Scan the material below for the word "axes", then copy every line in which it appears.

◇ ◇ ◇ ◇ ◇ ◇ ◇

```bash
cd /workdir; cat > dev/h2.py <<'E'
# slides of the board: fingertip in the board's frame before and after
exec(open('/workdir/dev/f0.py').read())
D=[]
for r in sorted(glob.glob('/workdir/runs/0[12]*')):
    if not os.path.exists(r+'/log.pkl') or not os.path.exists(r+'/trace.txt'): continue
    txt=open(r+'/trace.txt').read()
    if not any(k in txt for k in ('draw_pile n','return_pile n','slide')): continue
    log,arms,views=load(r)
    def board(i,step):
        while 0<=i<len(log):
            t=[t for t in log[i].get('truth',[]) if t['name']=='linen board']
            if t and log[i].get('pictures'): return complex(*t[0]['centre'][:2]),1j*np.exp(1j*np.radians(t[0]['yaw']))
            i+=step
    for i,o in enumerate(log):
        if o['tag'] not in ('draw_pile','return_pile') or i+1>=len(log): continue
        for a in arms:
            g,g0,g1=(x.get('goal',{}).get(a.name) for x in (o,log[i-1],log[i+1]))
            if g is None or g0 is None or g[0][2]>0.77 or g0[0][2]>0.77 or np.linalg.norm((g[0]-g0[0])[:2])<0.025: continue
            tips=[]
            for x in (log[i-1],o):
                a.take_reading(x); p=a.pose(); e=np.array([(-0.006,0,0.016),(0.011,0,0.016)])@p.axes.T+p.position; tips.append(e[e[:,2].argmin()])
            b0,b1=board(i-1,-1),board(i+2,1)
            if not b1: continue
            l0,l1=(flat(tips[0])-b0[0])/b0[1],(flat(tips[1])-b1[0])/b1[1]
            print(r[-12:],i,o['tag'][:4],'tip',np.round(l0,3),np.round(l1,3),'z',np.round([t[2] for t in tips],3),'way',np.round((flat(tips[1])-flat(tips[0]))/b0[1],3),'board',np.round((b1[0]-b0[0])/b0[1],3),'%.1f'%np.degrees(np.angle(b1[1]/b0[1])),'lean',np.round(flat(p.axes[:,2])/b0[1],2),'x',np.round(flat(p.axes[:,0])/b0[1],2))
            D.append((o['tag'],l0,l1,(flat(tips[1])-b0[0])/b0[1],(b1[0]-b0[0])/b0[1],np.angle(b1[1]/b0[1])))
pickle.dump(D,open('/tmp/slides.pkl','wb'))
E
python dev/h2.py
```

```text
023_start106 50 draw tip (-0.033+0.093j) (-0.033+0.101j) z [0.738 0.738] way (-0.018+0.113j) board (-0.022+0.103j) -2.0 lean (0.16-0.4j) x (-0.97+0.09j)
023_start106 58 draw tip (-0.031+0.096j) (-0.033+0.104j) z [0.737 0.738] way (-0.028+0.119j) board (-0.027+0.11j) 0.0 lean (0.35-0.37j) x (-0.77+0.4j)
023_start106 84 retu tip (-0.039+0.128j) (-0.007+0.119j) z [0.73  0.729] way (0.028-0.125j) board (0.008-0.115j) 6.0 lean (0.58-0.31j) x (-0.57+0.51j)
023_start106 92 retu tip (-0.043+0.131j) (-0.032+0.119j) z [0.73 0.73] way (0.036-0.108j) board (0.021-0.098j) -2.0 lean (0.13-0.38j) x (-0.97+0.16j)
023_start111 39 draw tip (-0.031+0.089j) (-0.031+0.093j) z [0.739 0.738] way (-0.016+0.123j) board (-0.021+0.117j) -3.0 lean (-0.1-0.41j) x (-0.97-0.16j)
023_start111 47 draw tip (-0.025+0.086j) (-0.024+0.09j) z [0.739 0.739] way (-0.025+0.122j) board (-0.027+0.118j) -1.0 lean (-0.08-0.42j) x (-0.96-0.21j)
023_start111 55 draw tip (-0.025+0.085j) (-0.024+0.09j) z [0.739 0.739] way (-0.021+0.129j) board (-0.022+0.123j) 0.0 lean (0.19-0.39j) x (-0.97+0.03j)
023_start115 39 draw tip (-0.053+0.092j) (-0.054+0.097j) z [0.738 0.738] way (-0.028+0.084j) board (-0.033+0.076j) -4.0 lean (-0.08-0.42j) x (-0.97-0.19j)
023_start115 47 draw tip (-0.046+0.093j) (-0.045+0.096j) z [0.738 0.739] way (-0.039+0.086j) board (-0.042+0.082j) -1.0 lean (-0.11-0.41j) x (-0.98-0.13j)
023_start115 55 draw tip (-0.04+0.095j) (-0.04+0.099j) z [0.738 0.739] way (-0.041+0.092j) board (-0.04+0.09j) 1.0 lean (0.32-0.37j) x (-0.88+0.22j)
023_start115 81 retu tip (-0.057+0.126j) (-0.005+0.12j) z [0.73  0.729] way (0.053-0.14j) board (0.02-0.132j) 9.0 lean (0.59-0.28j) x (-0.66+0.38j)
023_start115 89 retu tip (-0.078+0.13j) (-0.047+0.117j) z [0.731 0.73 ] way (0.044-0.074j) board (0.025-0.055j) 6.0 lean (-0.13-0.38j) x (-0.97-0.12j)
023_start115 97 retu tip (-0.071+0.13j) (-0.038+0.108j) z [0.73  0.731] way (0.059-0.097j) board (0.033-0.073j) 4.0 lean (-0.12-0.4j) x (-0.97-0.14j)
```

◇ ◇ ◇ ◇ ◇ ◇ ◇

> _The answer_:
                a.take_reading(x); p=a.pose(); e=np.array([(-0.006,0,0.016),(0.011,0,0.016)])@p.axes.T+p.position; tips.append(e[e[:,2].argmin()])
            print(r[-12:],i,o['tag'][:4],'tip',np.round(l0,3),np.round(l1,3),'z',np.round([t[2] for t in tips],3),'way',np.round((flat(tips[1])-flat(tips[0]))/b0[1],3),'board',np.round((b1[0]-b0[0])/b0[1],3),'%.1f'%np.degrees(np.angle(b1[1]/b0[1])),'lean',np.round(flat(p.axes[:,2])/b0[1],2),'x',np.round(flat(p.axes[:,0])/b0[1],2))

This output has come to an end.